Quando Deleuze apontou que não estamos mais na sociedade disciplinar de Foucault, mas, sim, na era do controle, antecipava os efeitos nefastos de um controle que se dará pela proibição de frequentar locais pela sua face, dando espaço para um tipo singular de seleção e etiquetamento — tão bem denunciados pela criminologia crítica[4][5] —, em que os indesejáveis serão excluídos e contidos por mecanismos tecnológicos que cinicamente “olham por nós”. Nesse sentido, a advertência de Gilles Deleuze[6] se fez certeira, uma vez que houve a paulatina modificação das sociedades disciplinárias (Foucault)[7] para sociedades de controle.
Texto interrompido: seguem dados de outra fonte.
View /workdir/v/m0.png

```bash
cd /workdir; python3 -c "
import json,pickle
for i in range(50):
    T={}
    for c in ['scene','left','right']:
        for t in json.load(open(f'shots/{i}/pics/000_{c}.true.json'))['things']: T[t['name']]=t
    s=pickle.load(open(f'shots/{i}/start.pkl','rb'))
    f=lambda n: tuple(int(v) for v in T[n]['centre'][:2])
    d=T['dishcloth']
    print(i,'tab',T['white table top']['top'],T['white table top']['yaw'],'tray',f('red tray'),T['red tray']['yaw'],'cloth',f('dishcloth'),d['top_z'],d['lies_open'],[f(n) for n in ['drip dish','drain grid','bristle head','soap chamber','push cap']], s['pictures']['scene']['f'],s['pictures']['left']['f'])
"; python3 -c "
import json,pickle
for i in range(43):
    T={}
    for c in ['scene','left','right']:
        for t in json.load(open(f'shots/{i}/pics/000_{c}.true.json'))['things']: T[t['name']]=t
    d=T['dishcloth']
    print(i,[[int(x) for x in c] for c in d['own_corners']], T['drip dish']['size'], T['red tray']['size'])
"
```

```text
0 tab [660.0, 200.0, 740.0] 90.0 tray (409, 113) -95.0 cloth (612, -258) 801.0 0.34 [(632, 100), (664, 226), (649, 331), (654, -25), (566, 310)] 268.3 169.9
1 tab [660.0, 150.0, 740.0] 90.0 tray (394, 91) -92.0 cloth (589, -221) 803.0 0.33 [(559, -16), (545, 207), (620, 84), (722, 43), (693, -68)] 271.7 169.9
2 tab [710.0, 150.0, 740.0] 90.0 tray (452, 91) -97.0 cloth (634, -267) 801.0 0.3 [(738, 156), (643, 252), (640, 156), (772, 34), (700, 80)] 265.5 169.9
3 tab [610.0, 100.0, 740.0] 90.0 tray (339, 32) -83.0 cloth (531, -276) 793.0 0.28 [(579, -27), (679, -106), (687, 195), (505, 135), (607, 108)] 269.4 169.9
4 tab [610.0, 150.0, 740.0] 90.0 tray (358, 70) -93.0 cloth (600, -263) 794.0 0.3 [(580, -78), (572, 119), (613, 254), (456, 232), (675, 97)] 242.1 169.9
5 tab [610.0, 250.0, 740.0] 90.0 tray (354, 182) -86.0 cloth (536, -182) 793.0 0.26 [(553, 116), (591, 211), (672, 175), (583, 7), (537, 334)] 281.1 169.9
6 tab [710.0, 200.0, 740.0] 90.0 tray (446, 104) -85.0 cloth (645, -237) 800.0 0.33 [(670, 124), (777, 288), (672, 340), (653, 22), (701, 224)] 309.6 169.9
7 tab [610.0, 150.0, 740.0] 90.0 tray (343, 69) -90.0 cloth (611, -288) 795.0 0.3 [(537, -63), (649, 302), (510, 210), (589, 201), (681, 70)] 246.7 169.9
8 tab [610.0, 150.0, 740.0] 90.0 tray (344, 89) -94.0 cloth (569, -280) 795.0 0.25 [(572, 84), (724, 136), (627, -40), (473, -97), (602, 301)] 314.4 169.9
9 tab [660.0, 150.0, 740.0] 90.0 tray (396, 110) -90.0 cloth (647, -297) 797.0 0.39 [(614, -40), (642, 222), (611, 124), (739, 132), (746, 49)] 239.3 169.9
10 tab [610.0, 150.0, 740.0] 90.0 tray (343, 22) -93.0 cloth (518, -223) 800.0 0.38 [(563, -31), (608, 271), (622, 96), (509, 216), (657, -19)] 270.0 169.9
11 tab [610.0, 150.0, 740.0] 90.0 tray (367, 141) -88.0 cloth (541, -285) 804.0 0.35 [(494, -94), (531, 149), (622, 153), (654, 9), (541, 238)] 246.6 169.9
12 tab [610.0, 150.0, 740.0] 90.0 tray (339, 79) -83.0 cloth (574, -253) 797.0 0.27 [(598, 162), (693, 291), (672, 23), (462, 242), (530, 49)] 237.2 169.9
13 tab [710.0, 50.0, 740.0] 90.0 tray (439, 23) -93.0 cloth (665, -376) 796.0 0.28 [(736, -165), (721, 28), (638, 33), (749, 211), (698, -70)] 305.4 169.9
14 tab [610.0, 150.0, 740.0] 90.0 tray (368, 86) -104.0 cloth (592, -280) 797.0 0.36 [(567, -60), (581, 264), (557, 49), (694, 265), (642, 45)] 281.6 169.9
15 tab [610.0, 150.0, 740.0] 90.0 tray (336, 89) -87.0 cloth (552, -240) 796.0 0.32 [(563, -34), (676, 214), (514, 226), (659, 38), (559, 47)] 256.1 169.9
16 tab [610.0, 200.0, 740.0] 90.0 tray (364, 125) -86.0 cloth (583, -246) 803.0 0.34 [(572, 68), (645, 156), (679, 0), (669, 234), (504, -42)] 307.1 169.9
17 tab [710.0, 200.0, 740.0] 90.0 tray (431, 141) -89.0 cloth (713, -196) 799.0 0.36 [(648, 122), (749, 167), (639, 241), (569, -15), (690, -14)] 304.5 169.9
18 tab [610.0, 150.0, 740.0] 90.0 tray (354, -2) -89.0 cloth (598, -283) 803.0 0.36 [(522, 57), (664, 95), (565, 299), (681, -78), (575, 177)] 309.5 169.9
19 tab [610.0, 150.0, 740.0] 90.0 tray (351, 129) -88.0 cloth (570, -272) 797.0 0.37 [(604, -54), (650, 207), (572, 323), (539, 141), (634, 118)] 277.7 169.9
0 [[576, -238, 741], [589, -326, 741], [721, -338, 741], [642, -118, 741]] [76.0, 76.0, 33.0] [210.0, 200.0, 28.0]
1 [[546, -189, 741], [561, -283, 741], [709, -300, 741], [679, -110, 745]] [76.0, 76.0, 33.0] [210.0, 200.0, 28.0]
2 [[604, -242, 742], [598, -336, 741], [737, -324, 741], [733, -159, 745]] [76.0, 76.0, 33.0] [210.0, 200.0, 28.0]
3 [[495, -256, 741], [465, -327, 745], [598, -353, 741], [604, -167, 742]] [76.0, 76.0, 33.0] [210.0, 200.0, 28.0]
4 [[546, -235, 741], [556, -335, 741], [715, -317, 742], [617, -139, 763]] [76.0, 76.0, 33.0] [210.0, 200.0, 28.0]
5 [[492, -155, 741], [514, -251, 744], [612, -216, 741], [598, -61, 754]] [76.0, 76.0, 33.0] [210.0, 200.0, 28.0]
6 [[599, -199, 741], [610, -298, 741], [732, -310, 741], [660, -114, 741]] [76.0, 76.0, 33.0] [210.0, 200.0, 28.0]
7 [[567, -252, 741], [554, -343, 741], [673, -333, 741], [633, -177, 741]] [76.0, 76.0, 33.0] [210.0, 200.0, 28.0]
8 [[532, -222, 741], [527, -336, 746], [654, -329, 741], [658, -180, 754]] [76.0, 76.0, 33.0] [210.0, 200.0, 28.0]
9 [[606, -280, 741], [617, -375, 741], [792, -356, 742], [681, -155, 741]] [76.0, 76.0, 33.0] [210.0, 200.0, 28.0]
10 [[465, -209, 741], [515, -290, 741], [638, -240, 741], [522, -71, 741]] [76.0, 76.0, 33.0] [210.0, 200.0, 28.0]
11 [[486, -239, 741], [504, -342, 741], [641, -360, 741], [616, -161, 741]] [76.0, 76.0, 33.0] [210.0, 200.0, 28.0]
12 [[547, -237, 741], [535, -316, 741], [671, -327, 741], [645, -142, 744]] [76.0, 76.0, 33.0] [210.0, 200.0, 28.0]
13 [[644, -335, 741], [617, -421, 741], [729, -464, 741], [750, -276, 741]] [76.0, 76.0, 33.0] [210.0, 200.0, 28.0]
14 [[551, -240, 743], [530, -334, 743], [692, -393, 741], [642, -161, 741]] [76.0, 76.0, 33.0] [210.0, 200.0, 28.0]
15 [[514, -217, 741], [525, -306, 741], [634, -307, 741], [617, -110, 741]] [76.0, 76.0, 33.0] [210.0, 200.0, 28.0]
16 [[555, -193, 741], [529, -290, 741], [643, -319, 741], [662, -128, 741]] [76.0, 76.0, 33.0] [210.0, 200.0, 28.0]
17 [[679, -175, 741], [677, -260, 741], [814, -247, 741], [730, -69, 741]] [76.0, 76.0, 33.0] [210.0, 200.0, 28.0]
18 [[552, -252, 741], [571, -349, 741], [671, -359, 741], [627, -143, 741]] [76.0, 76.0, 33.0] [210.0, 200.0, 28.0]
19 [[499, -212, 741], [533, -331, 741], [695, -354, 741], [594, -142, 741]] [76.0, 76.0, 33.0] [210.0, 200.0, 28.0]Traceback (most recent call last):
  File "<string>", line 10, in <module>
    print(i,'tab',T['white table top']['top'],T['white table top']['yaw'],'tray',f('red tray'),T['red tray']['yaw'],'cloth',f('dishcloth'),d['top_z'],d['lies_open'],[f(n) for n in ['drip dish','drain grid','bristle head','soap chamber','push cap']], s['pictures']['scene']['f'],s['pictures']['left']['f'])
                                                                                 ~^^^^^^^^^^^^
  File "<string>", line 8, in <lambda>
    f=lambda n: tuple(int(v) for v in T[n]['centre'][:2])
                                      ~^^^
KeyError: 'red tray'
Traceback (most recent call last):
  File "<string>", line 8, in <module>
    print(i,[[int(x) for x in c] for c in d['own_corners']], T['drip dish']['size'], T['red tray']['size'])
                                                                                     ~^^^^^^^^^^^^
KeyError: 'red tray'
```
Isso porque o projeto moderno de lugares de encarceramento mediante o controle do tempo e da força de trabalho perderam sua densidade coletiva, alterando-se a lógica que preside a atuação estatal. Deixa-se o modelo da fábrica em favor do modelo da empresa, a qual passa a monitorar e não mais prender diretamente. A prisão é flex, articulada em modelos de contenção da pobreza (não consumidores). A tese de Túlio Vianna[8] se consolidou: superamos a disciplina para monitorar. Todos. Aliás, neste exato momento, o Google sabe e guarda a informação de que você leu o artigo. Seus rastros digitais estão aí. O futuro é vórtex tecnológico, parafraseando Os Replicantes.
[1] BENTHAM, Jeremy. O panóptico. Belo Horizonte: Autêntica, 2000. [2] MIRROR, Black. Direção: Joe Wright. Produção: Charlie Brooker, Zeppotron e Endemol. [S.l.]: Channel 4 e Netflix, 2011-2017. [3] COUTINHO, Zulmar Vieira. Exames de Dna – Probabilidade de Falsas Exclusões ou Inclusões: 100%?. Florianópolis: Empório do Direito, 2006. [4] ANDRADE, Vera Regina Pereira de. A Ilusão de Segurança Jurídica. Florianópolis: Livraria do Advogado, 2015. [5] ZAFFARONI, Eugenio Raul. O inimigo no Direito Penal. Rio de Janeiro: Revan, 2007. [6] DELEUZE, Gilles. Postada sobre las sociedades de control. IN: FERRER, Christian (org). El lenguage libertario. La Plata (Argentina): Terramar, 2005, p. 115-121. [7] FOUCAULT, Michel. Vigiar e Punir: nascimento da prisão. Tradução de Raquel Ramalhete. Petrópolis: Vozes, 2016. [8] VIANNA, Túlio. Transparência Pública, Opacidade Privada: O direito como instrumento de limitação do poder na sociedade de controle. Rio de Janeiro: Revan, 2007.